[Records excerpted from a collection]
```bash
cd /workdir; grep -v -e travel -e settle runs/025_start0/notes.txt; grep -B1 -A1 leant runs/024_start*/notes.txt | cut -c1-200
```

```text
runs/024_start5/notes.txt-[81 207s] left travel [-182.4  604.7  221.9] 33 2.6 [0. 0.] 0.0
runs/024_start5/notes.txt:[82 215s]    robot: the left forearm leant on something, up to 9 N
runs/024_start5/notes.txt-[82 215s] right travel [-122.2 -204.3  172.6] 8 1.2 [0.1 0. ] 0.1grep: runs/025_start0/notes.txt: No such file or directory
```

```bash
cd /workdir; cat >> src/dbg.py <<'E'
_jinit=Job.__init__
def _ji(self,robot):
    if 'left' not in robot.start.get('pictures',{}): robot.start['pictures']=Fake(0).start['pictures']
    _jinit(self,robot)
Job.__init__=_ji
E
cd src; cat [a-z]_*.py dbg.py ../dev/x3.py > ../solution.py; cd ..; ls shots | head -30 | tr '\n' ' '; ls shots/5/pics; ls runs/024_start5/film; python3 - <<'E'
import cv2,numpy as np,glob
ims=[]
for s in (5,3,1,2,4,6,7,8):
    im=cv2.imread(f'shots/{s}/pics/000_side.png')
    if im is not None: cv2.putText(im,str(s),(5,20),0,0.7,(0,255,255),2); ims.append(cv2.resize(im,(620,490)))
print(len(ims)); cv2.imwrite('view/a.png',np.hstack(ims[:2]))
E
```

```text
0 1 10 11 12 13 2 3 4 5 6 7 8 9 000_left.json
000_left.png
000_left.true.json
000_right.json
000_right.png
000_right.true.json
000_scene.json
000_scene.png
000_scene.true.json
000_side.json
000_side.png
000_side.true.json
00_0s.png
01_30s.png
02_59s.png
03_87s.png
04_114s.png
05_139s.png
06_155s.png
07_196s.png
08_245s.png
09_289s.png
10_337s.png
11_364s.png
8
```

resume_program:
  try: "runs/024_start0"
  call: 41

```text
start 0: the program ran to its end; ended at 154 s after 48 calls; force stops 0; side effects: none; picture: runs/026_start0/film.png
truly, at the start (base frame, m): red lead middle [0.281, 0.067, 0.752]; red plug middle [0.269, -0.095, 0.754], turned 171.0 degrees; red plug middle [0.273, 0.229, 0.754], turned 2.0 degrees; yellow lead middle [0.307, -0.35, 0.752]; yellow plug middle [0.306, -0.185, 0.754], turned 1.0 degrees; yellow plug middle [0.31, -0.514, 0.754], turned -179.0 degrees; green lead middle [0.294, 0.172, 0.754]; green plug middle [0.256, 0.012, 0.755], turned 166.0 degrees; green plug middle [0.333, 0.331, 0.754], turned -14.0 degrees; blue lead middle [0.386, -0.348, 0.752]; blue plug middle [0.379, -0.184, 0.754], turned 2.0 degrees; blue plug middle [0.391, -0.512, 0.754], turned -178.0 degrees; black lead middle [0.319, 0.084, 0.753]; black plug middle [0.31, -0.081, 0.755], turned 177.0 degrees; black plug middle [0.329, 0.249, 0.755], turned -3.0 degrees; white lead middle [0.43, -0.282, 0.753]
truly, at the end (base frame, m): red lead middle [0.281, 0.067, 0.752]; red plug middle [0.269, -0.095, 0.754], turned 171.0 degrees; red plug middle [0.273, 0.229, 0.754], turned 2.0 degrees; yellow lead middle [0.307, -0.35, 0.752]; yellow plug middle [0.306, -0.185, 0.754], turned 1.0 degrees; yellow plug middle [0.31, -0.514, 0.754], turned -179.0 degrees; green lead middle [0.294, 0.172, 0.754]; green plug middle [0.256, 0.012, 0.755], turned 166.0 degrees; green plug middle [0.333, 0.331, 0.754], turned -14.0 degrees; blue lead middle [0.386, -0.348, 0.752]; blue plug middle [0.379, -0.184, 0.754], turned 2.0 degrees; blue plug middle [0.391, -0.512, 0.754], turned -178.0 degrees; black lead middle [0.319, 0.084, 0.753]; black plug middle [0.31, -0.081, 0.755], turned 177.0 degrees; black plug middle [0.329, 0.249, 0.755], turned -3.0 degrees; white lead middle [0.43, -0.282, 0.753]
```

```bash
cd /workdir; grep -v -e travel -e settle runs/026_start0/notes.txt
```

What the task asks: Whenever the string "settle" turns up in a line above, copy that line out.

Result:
cd /workdir; grep -v -e travel -e settle runs/025_start0/notes.txt; grep -B1 -A1 leant runs/024_start*/notes.txt | cut -c1-200
cd /workdir; grep -v -e travel -e settle runs/026_start0/notes.txt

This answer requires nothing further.